On this day, two men came walking west from Stone Heath, following the morning roads of Palsance. One was a short old man with a close-cropped white beard. He wore a gray smock, ill fitting, ornamented with rents and with bloodstains. The other was a naked youth bearing a brand on his shoulder. Both were weary. It seemed they had walked far without food and suffered much.

They followed the common roads of ordinary men. Giles’ ability to follow the hidden ways within the land had not survived that great discharge of power on Stone Heath after which Oliver, who had been dead, stirred and spoke and cried, like other mortal men. Giles felt less than he had been, like a man blinded in one eye, like a man unable to think with one side of his mind. But he accepted the fact that one moment is not the same as another, that what is possible at one time and place may not be possible in other circumstances. He knew that last night on Stone Heath was an extraordinary moment. He had been touched by something great and lifted high. After soaring, he had been set back on his own two feet again—but no longer the person he had been. This new person that he was did not fret, but accepted what was.

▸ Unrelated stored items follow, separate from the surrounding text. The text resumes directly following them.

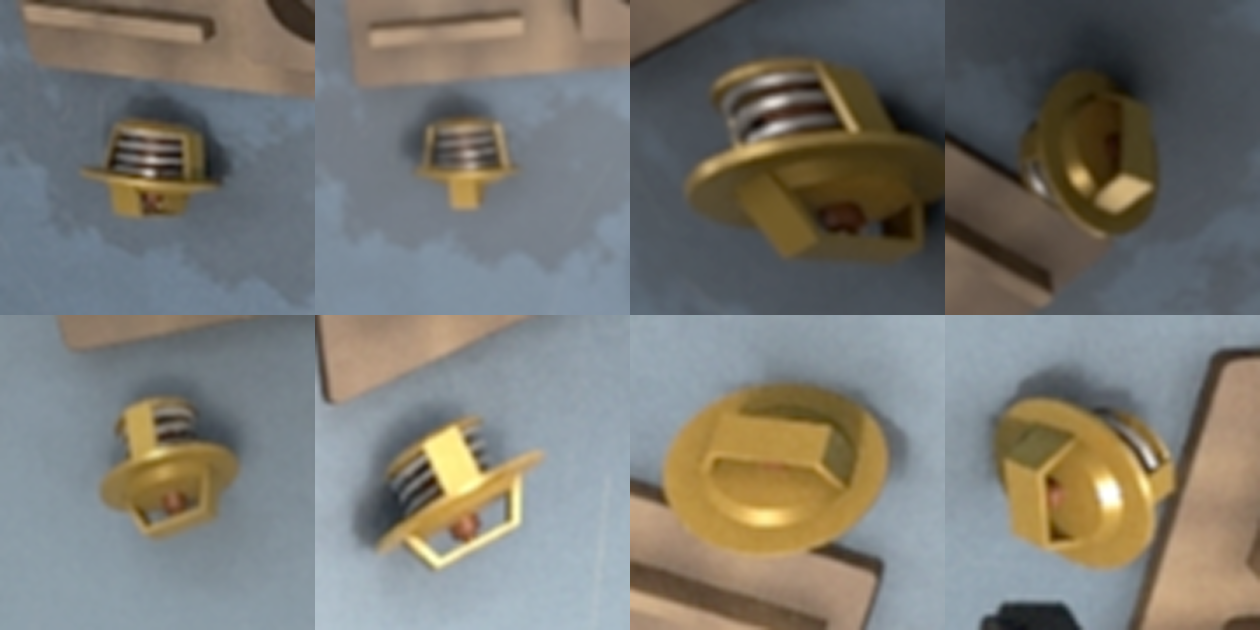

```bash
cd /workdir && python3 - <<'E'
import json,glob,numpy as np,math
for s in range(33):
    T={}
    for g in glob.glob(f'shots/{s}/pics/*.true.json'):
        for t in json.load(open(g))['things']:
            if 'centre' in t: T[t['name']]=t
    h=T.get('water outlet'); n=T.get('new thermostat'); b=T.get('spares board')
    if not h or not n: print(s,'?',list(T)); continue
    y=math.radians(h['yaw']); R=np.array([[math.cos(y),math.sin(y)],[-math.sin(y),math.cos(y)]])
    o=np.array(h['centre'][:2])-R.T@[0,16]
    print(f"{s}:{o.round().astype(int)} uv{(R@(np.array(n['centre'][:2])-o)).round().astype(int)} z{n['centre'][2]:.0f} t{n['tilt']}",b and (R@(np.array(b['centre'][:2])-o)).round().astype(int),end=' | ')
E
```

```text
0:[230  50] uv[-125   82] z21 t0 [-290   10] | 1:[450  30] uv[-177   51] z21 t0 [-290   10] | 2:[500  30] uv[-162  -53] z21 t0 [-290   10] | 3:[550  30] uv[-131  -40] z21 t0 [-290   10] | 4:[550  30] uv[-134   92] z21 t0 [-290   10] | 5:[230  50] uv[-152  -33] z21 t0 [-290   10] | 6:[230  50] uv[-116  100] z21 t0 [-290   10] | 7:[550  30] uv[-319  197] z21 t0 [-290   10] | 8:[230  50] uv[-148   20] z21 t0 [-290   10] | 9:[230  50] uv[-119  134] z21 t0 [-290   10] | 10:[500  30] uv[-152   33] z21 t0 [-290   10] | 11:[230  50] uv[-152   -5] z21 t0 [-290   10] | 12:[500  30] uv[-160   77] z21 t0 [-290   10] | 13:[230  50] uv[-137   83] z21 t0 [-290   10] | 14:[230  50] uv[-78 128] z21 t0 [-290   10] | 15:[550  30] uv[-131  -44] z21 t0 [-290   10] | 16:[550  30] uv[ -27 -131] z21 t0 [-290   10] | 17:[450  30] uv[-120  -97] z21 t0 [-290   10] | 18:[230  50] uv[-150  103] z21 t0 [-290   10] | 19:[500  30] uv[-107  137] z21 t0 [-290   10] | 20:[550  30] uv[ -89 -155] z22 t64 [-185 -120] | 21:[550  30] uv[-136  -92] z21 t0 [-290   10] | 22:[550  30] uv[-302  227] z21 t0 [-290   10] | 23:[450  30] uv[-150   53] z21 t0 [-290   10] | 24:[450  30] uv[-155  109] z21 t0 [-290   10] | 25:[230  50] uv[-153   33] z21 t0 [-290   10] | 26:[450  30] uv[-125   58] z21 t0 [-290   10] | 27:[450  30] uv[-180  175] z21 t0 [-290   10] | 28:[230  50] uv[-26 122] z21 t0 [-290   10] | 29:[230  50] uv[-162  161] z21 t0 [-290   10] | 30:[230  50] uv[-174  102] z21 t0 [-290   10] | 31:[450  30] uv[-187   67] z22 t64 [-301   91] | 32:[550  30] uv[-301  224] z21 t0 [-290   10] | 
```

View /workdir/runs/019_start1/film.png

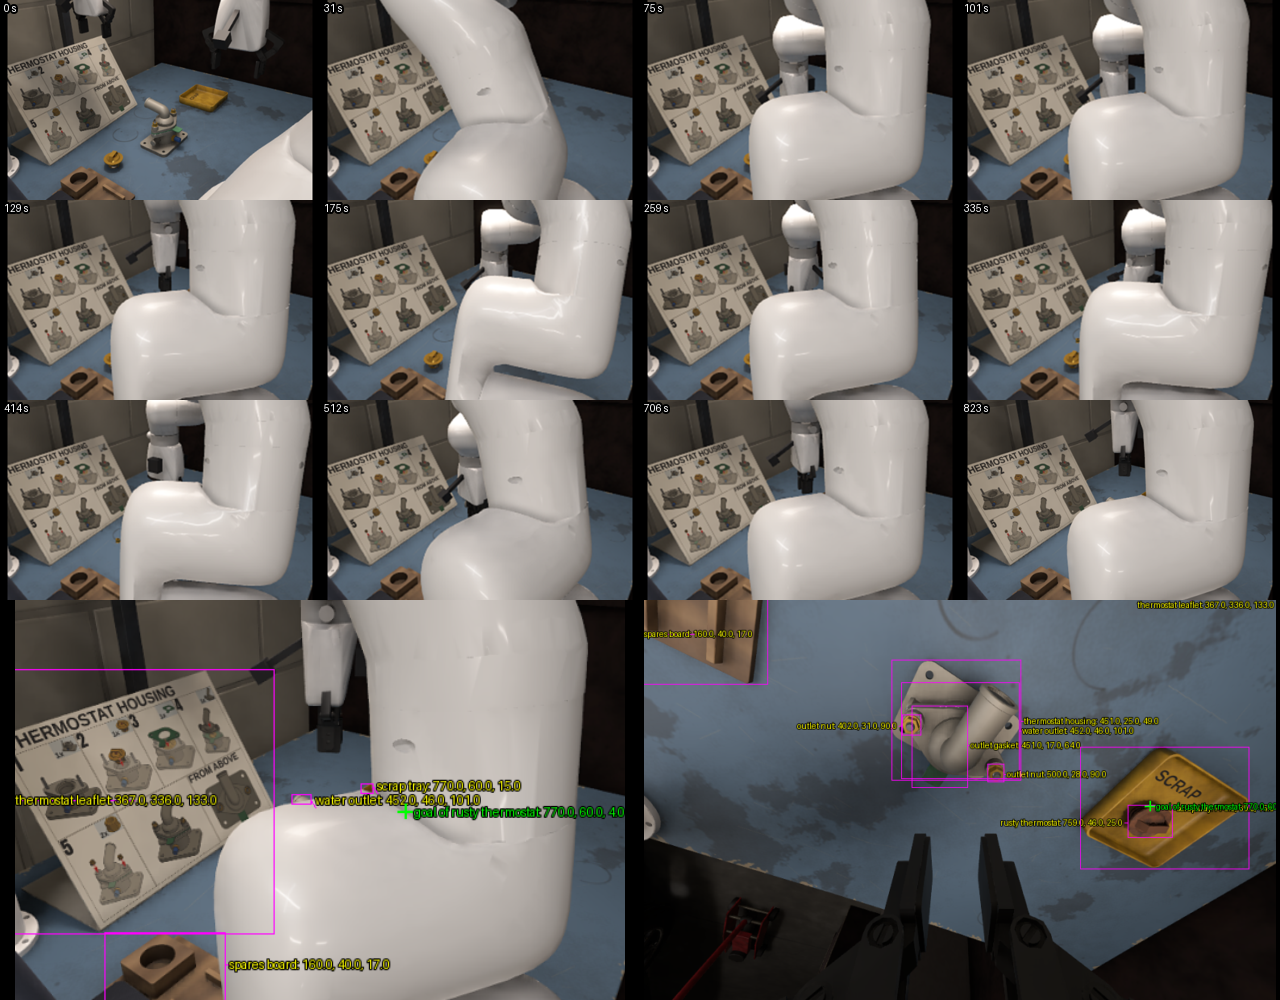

To Giles, Libera was a river and he had cast himself into it to be carried wherever it pleased Her to carry him. That was free will. It made action possible, when otherwise he would not know what to do or who to be.

At the same time, he did not yet know Her ways. He was like a horse that has been broken to a higher will, but not yet schooled. He was like a pen that has been cut, but not yet set to the alphabet. He was like a young hawk seated on its master’s wrist, waiting for the hood to be removed, waiting for a sign.

So as he walked, Giles concentrated on signs. He devoted himself to thinking on the long riddles the Goddess had set for him: Why had he been born? For what purpose was the land made? And he looked everywhere for answers in hopes of finding answers somewhere.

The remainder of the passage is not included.